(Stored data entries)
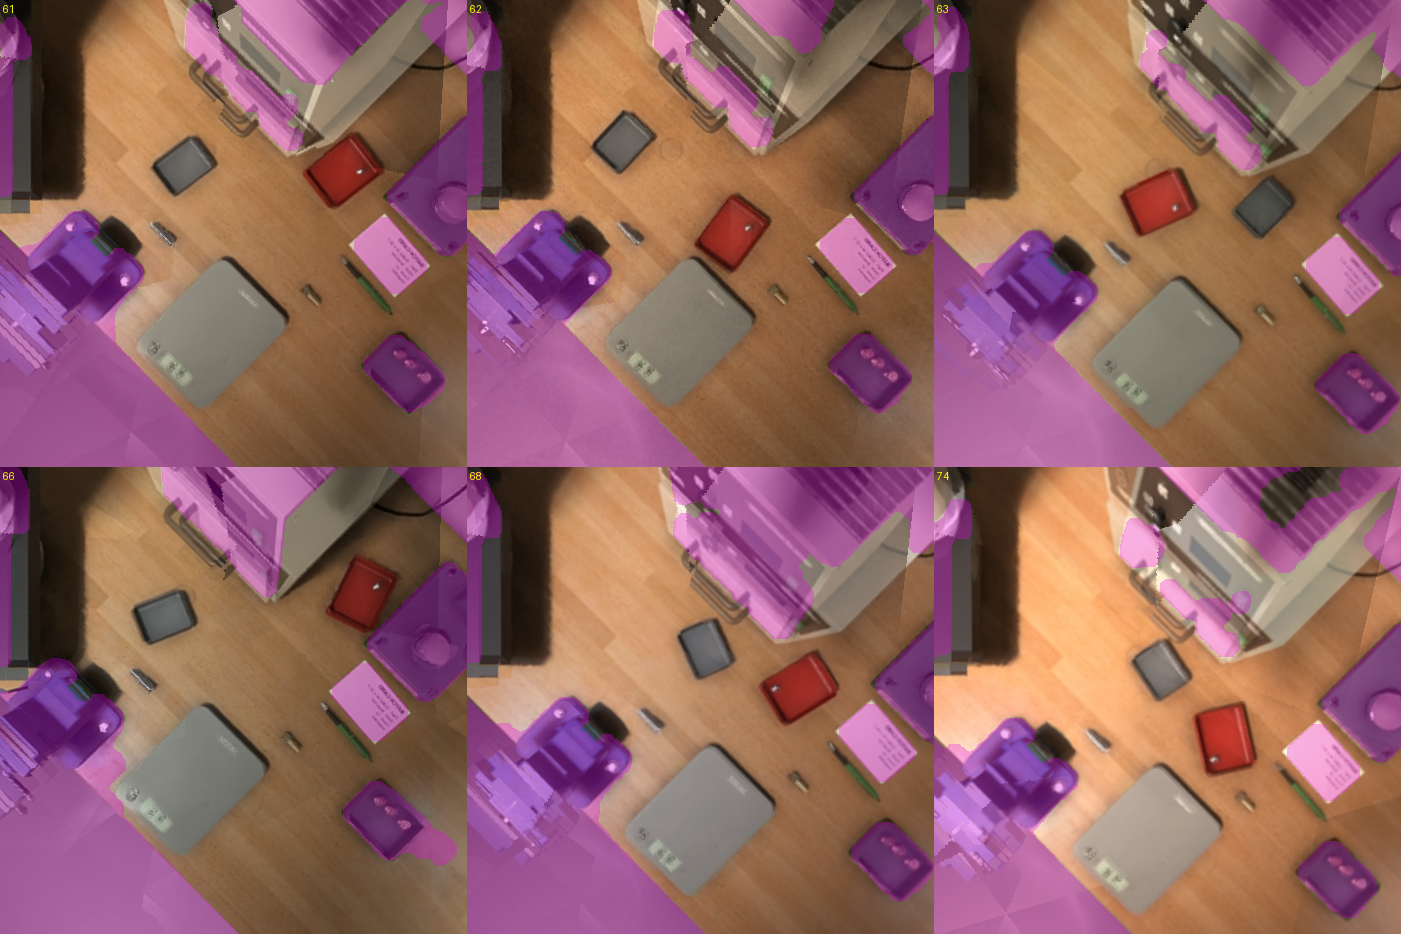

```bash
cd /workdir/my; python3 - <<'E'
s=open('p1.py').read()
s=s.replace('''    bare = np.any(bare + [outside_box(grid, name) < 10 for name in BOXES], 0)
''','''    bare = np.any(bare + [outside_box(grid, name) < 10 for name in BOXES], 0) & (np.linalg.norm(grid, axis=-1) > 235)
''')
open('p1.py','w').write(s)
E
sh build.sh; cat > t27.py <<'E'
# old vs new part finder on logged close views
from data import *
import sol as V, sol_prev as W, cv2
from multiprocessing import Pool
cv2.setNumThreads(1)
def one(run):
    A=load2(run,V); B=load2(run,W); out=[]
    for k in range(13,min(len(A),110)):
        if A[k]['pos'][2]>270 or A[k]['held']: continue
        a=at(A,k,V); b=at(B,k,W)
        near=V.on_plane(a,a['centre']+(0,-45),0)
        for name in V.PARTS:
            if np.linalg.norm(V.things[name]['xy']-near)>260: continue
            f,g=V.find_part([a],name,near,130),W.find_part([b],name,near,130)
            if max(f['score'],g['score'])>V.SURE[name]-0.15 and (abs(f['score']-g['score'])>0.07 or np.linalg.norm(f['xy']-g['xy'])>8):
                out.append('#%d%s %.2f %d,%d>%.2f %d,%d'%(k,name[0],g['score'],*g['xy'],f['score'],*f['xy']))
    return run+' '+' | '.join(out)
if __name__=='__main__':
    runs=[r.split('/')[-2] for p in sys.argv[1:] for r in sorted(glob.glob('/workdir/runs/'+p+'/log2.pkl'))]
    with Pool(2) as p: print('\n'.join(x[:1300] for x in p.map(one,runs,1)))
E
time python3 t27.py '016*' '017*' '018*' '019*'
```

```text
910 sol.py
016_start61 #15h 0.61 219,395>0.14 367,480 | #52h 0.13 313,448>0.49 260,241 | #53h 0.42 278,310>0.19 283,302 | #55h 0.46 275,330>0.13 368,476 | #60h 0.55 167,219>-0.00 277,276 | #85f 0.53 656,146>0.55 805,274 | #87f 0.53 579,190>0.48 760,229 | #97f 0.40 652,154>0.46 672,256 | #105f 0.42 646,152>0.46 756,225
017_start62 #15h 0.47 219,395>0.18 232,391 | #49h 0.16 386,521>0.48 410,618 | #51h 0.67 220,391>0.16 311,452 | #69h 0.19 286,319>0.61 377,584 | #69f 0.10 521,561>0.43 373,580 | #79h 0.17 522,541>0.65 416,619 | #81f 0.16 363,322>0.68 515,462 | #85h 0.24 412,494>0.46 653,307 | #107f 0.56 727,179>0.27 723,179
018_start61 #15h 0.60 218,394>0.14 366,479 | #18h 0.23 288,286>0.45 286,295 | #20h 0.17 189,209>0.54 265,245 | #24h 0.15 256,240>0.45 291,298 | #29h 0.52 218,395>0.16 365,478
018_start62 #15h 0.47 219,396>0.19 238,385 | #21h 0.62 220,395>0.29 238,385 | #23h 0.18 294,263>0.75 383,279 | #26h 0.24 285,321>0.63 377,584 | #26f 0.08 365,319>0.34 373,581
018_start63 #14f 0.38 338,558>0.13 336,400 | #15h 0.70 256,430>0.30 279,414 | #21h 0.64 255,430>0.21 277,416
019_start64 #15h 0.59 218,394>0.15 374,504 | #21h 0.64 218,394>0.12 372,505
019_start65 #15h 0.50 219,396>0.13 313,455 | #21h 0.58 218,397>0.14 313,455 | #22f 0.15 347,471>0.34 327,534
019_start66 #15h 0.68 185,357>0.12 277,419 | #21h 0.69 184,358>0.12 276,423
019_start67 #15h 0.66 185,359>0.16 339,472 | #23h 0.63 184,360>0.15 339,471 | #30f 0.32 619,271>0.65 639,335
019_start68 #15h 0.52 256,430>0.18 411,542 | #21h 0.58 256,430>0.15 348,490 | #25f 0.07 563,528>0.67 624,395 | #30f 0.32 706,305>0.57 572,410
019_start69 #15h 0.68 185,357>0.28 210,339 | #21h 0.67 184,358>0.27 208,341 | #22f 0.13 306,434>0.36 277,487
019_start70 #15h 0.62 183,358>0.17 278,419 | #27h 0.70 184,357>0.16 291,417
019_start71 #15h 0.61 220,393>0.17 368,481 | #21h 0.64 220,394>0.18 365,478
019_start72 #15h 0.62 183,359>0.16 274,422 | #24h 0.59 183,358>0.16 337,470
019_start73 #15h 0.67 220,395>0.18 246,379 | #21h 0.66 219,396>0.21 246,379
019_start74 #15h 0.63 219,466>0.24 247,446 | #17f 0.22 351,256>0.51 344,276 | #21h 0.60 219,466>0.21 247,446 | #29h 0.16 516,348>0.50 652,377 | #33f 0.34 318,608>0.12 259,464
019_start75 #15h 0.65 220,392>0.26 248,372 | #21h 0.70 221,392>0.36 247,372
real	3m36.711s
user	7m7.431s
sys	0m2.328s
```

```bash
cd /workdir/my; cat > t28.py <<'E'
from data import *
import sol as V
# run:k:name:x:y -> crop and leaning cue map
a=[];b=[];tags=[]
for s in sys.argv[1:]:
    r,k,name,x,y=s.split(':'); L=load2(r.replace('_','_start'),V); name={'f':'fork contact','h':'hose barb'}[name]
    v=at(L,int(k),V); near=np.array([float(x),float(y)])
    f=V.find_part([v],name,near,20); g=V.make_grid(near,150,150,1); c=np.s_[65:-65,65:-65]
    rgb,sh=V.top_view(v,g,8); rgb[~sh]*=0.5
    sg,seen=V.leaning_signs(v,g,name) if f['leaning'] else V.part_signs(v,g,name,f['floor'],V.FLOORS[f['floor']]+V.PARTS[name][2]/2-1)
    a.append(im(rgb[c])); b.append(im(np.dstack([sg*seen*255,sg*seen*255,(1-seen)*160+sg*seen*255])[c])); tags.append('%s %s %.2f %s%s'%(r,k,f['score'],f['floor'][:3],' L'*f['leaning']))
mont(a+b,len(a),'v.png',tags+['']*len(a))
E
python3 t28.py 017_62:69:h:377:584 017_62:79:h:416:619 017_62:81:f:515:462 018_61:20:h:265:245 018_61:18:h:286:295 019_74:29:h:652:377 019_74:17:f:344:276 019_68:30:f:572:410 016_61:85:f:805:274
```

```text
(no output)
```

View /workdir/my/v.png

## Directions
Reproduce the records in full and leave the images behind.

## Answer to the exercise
```bash
cd /workdir/my; python3 - <<'E'
s=open('p1.py').read()
s=s.replace('''    bare = np.any(bare + [outside_box(grid, name) < 10 for name in BOXES], 0)
''','''    bare = np.any(bare + [outside_box(grid, name) < 10 for name in BOXES], 0) & (np.linalg.norm(grid, axis=-1) > 235)
''')
open('p1.py','w').write(s)
E
sh build.sh; cat > t27.py <<'E'
# old vs new part finder on logged close views
from data import *
import sol as V, sol_prev as W, cv2
from multiprocessing import Pool
cv2.setNumThreads(1)
def one(run):
    A=load2(run,V); B=load2(run,W); out=[]
    for k in range(13,min(len(A),110)):
        if A[k]['pos'][2]>270 or A[k]['held']: continue
        a=at(A,k,V); b=at(B,k,W)
        near=V.on_plane(a,a['centre']+(0,-45),0)
        for name in V.PARTS:
            if np.linalg.norm(V.things[name]['xy']-near)>260: continue
            f,g=V.find_part([a],name,near,130),W.find_part([b],name,near,130)
            if max(f['score'],g['score'])>V.SURE[name]-0.15 and (abs(f['score']-g['score'])>0.07 or np.linalg.norm(f['xy']-g['xy'])>8):
                out.append('#%d%s %.2f %d,%d>%.2f %d,%d'%(k,name[0],g['score'],*g['xy'],f['score'],*f['xy']))
    return run+' '+' | '.join(out)
if __name__=='__main__':
    runs=[r.split('/')[-2] for p in sys.argv[1:] for r in sorted(glob.glob('/workdir/runs/'+p+'/log2.pkl'))]
    with Pool(2) as p: print('\n'.join(x[:1300] for x in p.map(one,runs,1)))
E
time python3 t27.py '016*' '017*' '018*' '019*'
```

```text
910 sol.py
016_start61 #15h 0.61 219,395>0.14 367,480 | #52h 0.13 313,448>0.49 260,241 | #53h 0.42 278,310>0.19 283,302 | #55h 0.46 275,330>0.13 368,476 | #60h 0.55 167,219>-0.00 277,276 | #85f 0.53 656,146>0.55 805,274 | #87f 0.53 579,190>0.48 760,229 | #97f 0.40 652,154>0.46 672,256 | #105f 0.42 646,152>0.46 756,225
017_start62 #15h 0.47 219,395>0.18 232,391 | #49h 0.16 386,521>0.48 410,618 | #51h 0.67 220,391>0.16 311,452 | #69h 0.19 286,319>0.61 377,584 | #69f 0.10 521,561>0.43 373,580 | #79h 0.17 522,541>0.65 416,619 | #81f 0.16 363,322>0.68 515,462 | #85h 0.24 412,494>0.46 653,307 | #107f 0.56 727,179>0.27 723,179
018_start61 #15h 0.60 218,394>0.14 366,479 | #18h 0.23 288,286>0.45 286,295 | #20h 0.17 189,209>0.54 265,245 | #24h 0.15 256,240>0.45 291,298 | #29h 0.52 218,395>0.16 365,478
018_start62 #15h 0.47 219,396>0.19 238,385 | #21h 0.62 220,395>0.29 238,385 | #23h 0.18 294,263>0.75 383,279 | #26h 0.24 285,321>0.63 377,584 | #26f 0.08 365,319>0.34 373,581
018_start63 #14f 0.38 338,558>0.13 336,400 | #15h 0.70 256,430>0.30 279,414 | #21h 0.64 255,430>0.21 277,416
019_start64 #15h 0.59 218,394>0.15 374,504 | #21h 0.64 218,394>0.12 372,505
019_start65 #15h 0.50 219,396>0.13 313,455 | #21h 0.58 218,397>0.14 313,455 | #22f 0.15 347,471>0.34 327,534
019_start66 #15h 0.68 185,357>0.12 277,419 | #21h 0.69 184,358>0.12 276,423
019_start67 #15h 0.66 185,359>0.16 339,472 | #23h 0.63 184,360>0.15 339,471 | #30f 0.32 619,271>0.65 639,335
019_start68 #15h 0.52 256,430>0.18 411,542 | #21h 0.58 256,430>0.15 348,490 | #25f 0.07 563,528>0.67 624,395 | #30f 0.32 706,305>0.57 572,410
019_start69 #15h 0.68 185,357>0.28 210,339 | #21h 0.67 184,358>0.27 208,341 | #22f 0.13 306,434>0.36 277,487
019_start70 #15h 0.62 183,358>0.17 278,419 | #27h 0.70 184,357>0.16 291,417
019_start71 #15h 0.61 220,393>0.17 368,481 | #21h 0.64 220,394>0.18 365,478
019_start72 #15h 0.62 183,359>0.16 274,422 | #24h 0.59 183,358>0.16 337,470
019_start73 #15h 0.67 220,395>0.18 246,379 | #21h 0.66 219,396>0.21 246,379
019_start74 #15h 0.63 219,466>0.24 247,446 | #17f 0.22 351,256>0.51 344,276 | #21h 0.60 219,466>0.21 247,446 | #29h 0.16 516,348>0.50 652,377 | #33f 0.34 318,608>0.12 259,464
019_start75 #15h 0.65 220,392>0.26 248,372 | #21h 0.70 221,392>0.36 247,372
real	3m36.711s
user	7m7.431s
sys	0m2.328s
```

```bash
cd /workdir/my; cat > t28.py <<'E'
from data import *
import sol as V
# run:k:name:x:y -> crop and leaning cue map
a=[];b=[];tags=[]
for s in sys.argv[1:]:
    r,k,name,x,y=s.split(':'); L=load2(r.replace('_','_start'),V); name={'f':'fork contact','h':'hose barb'}[name]
    v=at(L,int(k),V); near=np.array([float(x),float(y)])
    f=V.find_part([v],name,near,20); g=V.make_grid(near,150,150,1); c=np.s_[65:-65,65:-65]
    rgb,sh=V.top_view(v,g,8); rgb[~sh]*=0.5
    sg,seen=V.leaning_signs(v,g,name) if f['leaning'] else V.part_signs(v,g,name,f['floor'],V.FLOORS[f['floor']]+V.PARTS[name][2]/2-1)
    a.append(im(rgb[c])); b.append(im(np.dstack([sg*seen*255,sg*seen*255,(1-seen)*160+sg*seen*255])[c])); tags.append('%s %s %.2f %s%s'%(r,k,f['score'],f['floor'][:3],' L'*f['leaning']))
mont(a+b,len(a),'v.png',tags+['']*len(a))
E
python3 t28.py 017_62:69:h:377:584 017_62:79:h:416:619 017_62:81:f:515:462 018_61:20:h:265:245 018_61:18:h:286:295 019_74:29:h:652:377 019_74:17:f:344:276 019_68:30:f:572:410 016_61:85:f:805:274
```

```text
(no output)
```

View /workdir/my/v.png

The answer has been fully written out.